Eğitim-Sen Tarsus Şubesi’nde toplanan platform üyelerinin yanı sıra Kilikya Nehir Sosyal Yardımlaşma ve Dayanışma Derneği Yönetim Kurulu Başkanı Ahmet Verde Özuğurlu da katılım gösterdi.
Toplantının açılışında konuşan Eğitim-Sen Tarsus Şube Başkanı Bülent Keser, tepkisini dillendirdi.
Ardından tüm katılımcılar adına söz alan Kilikya Nehir Sosyal Yardımlaşma ve Dayanışma Derneği Yönetim Kurulu Başkanı Ahmet Verde Özuğurlu ise şu açıklamayı yaptı:
“Daha önce Samandağ’dan Mersin’e kadar yurt içinde ve yurtdışında pek çok kurum ve kuruluş aracılığıyla Suriye’deki drama dikkat çekmeye çalıştık.
Meydana gelen olayların ferdi olaylar olduğu konusunda yapılan ısrarlı itirazların gerçekçi olmadığını ve HTŞ’nin barış söylemlerinin içinin boş olduğunu anlatmaya çalıştık. Ve bu olayların bir Alevi soykırımının habercileri olduğunu ilgililere anlatmaya çalıştık.
Ancak daha önce de belirttiğimiz gibi “Hiç kimse görmek istemeyen kadar kör ve duymak istemeyen kadar sağır değildir!”
Nitekim ön gördüğümüz ancak kesinlikle temenni etmediğimizin olaylar hem de yoğun bir şekilde gerçekleşmeye başlamıştır. Yaklaşık üç gün önce, tüm dünya kamuoyunun önünde Suriye’nin sahilinde Alevi soykırımı resmen başlamıştır. Sadece bu birkaç gün içerisinden katledilenlerin sayısı 5 bin civarındadır.
Tabii ki, her zamanki gibi bir kısım medya kuruluşları bu katliamları “Esat artıklarının ayaklanmasına karşı yapılan masum müdahaleler” olarak gösterme çabasındadır. Ancak bizzat katliamı yapanlar tarafından yayınlanan videolar bunu açıkça yalanlamaktadır.

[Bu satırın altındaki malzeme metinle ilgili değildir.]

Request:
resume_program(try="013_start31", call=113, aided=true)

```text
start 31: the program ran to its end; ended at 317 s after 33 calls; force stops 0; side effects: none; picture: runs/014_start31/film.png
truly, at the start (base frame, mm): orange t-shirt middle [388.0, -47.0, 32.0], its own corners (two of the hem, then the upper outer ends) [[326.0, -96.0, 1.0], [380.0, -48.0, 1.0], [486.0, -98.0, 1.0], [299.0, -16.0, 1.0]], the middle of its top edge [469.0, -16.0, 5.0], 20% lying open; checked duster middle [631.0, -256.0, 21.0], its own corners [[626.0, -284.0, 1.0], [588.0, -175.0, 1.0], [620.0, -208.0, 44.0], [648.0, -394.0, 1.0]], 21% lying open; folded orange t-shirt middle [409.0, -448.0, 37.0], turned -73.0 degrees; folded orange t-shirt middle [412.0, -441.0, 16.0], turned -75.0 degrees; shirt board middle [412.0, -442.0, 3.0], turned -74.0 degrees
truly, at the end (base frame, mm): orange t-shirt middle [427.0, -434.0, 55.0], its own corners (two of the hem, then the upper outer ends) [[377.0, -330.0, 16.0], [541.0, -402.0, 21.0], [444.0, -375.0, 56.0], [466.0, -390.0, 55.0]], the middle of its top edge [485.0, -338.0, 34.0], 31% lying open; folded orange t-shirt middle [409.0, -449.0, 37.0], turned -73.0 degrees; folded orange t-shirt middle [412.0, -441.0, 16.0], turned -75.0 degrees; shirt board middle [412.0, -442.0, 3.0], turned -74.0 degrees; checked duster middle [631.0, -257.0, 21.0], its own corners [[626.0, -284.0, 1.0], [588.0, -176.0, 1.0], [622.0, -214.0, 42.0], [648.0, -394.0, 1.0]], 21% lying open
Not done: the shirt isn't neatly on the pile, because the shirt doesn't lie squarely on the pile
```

Katliamlar belli bölgelerde ve belli şahısları hedef alarak değil, tüm sahil köylerine yayılmış bir şekilde gerçekleştirilmektedir. Bu kadar kısa zamanda böyle organize bir katliam, bu olayın önceden planlandığının bir göstergesidir.
Katliamı yapanlar dahi “Sahili Alevilerden temizleyeceğiz!” sloganları atıp amaçlarının Alevi soykırımı olduğunu çekinmeden ilan ederken bazı medya kuruluşlarının ve sözde insan hakları havarisi olan Avrupalıların “Devlete karşı kalkışılan bir isyan” olarak tanımlayıp olayların üzerini örtmeye çalışması ne kadar da trajik ve insanlık adına utanç vericidir.

Bırakın desteklemeyi, bu olaylara sessiz kalmak dahi suça doğrudan ortak olmaktır.
Şimdi, tekrar ve şiddetle Birleşmiş milletlerin ilgili kurum ve kuruluşlarına, Avrupa Birliği’nin ilgili kurum ve kuruluşlarına sesleniyoruz.
Suriye’de gerçekleşmekte olan Alevi soykırımına bir an önce son verilmelidir.
Geçen her saat birçok masum insanın katledilmesine, birçok kadının kaçırılmasına ve tecavüze uğramasına neden olmaktadır.
Ve özelde de Devletimize, Türkiye Cumhuriyeti idarecilerine sesleniyoruz:
HTŞ’nin bu zulmüne bir önce dur deyiniz ve bu zulme engel olunuz. Kayıtsız şartsız vatansever olan Alevilerin Suriye’deki masum akrabalarını, Alevi olmaktan başka hiçbir suçu olmayan bu insanları bu zulümden kurtarınız. Biz biliyoruz ki, Devletimiz bu kudrete sahiptir.
Ve tüm dünyada kendini insan olarak tanımlayan her bir bireye sesleniyoruz:
Bu olaylar sona erene kadar bu zulmü duyurunuz ve olaylara gözünü ve kulağını kapatmış olan yetkilileri harekete geçirmek için elinizden geleni yapınız. Aksi takdirde tarih bizi en ağır şekilde yargılayacaktır.”